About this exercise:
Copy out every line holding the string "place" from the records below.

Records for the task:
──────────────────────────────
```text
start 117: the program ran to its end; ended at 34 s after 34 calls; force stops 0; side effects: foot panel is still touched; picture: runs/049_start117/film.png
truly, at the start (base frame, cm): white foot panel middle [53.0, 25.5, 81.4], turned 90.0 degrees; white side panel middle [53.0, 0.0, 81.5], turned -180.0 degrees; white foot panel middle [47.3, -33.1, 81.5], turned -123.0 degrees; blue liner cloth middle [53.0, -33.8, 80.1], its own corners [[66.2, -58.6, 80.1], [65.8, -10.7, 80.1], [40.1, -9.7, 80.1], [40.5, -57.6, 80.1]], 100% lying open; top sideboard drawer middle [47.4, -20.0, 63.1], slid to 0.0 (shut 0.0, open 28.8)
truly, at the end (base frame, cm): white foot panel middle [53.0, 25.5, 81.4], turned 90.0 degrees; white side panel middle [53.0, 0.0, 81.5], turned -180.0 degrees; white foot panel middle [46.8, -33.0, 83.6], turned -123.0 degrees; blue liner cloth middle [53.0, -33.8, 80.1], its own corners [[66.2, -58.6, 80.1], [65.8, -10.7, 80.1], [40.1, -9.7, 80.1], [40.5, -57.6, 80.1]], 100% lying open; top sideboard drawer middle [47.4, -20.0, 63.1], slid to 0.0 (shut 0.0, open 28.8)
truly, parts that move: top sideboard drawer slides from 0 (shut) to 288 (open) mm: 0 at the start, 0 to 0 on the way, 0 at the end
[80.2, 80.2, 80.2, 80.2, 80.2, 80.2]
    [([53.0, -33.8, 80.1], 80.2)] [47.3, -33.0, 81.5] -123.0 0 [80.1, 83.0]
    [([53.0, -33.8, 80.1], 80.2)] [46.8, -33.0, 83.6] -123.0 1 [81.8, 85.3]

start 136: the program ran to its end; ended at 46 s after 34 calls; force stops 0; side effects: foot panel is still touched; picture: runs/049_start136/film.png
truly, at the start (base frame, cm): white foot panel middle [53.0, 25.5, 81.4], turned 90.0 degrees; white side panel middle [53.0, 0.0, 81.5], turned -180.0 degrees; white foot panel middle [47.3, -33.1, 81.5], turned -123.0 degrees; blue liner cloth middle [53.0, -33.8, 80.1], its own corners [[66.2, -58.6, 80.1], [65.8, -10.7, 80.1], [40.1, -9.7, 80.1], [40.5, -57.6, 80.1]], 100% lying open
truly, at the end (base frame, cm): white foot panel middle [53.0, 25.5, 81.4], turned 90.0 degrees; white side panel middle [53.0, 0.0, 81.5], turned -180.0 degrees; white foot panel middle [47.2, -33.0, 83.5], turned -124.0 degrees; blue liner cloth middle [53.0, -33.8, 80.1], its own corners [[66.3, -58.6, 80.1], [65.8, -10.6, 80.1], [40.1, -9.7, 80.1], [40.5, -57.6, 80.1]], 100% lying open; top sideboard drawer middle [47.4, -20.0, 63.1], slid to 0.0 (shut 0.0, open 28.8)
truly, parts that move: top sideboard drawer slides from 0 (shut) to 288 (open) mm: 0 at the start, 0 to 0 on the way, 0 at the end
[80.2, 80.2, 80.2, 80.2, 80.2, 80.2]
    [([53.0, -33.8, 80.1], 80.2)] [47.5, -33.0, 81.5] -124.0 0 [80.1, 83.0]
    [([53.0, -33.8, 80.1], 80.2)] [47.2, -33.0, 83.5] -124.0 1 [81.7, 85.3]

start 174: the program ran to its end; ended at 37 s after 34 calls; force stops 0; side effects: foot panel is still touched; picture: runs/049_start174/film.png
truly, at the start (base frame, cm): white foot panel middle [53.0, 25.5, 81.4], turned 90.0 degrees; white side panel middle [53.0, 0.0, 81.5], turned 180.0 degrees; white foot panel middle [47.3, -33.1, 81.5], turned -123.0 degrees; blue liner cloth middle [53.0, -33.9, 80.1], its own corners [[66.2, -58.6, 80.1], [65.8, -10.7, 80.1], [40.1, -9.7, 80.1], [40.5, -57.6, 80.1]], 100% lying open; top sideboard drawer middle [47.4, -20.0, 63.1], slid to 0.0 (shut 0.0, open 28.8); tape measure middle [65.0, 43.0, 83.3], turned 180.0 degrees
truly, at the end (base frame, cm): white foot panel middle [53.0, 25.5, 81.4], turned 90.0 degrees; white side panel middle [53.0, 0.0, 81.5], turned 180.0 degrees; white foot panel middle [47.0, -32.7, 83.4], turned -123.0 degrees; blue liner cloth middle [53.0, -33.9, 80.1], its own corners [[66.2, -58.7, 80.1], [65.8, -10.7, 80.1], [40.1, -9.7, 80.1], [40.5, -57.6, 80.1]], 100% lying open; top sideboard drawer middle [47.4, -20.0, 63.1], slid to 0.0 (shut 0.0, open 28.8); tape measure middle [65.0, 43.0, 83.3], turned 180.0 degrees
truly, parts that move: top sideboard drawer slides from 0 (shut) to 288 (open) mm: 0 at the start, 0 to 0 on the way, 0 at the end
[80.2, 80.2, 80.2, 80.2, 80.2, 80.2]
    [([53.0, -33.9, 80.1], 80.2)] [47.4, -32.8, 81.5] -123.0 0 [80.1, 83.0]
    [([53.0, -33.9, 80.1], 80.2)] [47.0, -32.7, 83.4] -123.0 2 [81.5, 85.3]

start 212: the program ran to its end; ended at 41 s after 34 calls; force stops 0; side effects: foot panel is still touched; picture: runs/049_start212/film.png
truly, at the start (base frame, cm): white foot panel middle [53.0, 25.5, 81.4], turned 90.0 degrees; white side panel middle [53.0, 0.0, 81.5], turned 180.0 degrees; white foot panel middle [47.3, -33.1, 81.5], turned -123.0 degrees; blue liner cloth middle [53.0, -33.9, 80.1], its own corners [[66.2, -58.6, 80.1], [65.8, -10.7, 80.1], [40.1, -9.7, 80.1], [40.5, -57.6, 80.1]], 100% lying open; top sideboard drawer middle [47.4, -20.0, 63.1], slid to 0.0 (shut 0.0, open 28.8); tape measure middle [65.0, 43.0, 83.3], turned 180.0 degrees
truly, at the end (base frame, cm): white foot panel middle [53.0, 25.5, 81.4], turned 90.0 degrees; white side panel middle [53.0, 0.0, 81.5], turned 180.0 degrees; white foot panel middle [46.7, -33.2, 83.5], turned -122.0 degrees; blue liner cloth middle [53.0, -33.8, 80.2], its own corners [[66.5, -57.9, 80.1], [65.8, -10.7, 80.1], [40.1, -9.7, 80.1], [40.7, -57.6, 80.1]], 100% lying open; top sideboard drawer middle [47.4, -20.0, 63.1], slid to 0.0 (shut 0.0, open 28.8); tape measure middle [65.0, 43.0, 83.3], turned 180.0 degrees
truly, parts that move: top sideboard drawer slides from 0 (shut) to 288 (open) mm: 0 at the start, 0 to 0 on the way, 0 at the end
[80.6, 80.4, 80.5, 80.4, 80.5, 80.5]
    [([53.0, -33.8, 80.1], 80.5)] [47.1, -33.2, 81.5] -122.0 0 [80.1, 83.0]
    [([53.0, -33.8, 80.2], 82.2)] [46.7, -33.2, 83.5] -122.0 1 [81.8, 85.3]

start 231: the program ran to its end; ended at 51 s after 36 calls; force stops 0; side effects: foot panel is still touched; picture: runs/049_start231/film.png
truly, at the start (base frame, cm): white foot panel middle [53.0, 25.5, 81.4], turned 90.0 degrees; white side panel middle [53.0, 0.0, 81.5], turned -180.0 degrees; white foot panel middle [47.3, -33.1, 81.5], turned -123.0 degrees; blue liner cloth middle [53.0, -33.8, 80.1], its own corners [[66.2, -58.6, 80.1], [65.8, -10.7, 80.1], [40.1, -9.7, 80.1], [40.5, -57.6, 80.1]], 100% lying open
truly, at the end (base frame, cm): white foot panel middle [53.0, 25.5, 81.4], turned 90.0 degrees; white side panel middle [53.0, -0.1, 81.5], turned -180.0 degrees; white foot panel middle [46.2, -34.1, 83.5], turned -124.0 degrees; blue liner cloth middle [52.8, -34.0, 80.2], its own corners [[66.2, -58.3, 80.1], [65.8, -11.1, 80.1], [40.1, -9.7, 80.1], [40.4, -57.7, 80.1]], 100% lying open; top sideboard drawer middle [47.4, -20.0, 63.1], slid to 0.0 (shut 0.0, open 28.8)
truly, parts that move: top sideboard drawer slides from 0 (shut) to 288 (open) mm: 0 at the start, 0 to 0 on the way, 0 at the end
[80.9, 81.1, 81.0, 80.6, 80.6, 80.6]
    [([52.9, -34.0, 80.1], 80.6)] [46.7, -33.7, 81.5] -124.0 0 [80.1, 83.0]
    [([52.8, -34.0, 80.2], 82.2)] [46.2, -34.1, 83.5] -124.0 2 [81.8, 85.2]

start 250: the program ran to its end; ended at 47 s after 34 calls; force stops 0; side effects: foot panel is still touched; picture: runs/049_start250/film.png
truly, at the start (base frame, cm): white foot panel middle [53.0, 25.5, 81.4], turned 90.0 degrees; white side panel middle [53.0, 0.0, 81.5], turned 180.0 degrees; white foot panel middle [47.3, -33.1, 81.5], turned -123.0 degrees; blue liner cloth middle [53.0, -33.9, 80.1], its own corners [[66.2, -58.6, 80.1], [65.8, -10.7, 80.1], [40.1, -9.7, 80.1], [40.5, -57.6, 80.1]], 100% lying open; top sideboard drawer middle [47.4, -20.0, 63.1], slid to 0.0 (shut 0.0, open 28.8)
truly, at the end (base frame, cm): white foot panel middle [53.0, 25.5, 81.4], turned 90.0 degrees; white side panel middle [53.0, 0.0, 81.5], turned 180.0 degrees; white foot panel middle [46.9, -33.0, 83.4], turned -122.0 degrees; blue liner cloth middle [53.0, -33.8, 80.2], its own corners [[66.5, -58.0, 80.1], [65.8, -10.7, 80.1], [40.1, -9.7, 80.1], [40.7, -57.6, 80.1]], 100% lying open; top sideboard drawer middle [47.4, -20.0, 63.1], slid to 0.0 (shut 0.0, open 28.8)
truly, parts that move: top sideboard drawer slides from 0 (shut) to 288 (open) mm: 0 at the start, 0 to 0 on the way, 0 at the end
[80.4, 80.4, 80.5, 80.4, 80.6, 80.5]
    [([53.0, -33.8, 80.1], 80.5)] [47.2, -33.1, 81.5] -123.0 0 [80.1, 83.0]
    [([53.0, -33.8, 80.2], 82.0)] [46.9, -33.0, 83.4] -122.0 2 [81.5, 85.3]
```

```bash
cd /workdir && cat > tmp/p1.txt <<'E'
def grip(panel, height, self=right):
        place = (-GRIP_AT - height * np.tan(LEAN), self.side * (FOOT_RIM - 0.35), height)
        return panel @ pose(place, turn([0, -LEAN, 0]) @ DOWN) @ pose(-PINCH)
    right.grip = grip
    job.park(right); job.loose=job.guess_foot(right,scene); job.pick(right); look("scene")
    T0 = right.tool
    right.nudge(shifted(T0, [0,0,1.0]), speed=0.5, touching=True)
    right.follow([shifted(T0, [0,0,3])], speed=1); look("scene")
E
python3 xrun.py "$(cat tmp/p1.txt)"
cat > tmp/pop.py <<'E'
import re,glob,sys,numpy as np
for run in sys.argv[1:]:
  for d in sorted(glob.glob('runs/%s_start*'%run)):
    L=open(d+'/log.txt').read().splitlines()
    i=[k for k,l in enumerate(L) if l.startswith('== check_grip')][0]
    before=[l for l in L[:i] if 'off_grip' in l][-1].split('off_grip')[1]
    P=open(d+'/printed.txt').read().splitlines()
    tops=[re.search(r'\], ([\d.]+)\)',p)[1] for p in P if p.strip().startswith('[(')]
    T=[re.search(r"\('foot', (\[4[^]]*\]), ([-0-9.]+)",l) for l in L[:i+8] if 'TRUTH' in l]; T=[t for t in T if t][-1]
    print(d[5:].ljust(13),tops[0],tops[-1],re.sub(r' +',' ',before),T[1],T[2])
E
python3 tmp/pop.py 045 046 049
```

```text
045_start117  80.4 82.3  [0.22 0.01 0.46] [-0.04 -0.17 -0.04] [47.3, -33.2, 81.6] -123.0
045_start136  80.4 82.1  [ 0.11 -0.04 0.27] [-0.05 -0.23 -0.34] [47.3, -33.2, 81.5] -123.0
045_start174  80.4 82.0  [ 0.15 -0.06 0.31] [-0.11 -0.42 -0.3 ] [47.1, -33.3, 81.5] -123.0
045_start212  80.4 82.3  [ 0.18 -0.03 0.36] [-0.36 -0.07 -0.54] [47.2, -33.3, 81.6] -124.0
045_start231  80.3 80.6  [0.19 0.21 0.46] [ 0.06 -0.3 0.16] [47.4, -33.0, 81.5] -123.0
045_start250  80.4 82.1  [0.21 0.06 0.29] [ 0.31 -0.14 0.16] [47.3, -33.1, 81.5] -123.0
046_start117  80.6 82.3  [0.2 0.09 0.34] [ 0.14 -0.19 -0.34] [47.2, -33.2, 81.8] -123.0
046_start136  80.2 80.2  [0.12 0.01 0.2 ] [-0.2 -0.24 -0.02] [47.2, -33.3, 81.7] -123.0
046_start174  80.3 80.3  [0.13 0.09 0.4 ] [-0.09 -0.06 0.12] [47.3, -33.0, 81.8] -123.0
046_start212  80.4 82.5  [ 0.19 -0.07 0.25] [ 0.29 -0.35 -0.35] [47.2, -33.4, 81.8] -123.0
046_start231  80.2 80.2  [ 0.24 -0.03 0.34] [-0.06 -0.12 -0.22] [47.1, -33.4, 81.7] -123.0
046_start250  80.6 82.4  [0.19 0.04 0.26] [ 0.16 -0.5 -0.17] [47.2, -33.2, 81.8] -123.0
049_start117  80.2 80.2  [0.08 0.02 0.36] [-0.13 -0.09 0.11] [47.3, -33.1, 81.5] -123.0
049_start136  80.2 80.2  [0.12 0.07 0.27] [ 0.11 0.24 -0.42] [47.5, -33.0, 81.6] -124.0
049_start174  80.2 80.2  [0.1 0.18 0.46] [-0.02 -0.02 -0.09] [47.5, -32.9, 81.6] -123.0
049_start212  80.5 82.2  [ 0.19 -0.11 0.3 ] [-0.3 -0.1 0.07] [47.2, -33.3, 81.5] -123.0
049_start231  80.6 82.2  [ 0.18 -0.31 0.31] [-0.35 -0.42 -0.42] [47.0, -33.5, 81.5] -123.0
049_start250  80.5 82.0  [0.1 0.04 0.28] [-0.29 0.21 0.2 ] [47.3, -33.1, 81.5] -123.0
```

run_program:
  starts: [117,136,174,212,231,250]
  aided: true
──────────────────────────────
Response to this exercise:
        place = (-GRIP_AT - height * np.tan(LEAN), self.side * (FOOT_RIM - 0.35), height)
        return panel @ pose(place, turn([0, -LEAN, 0]) @ DOWN) @ pose(-PINCH)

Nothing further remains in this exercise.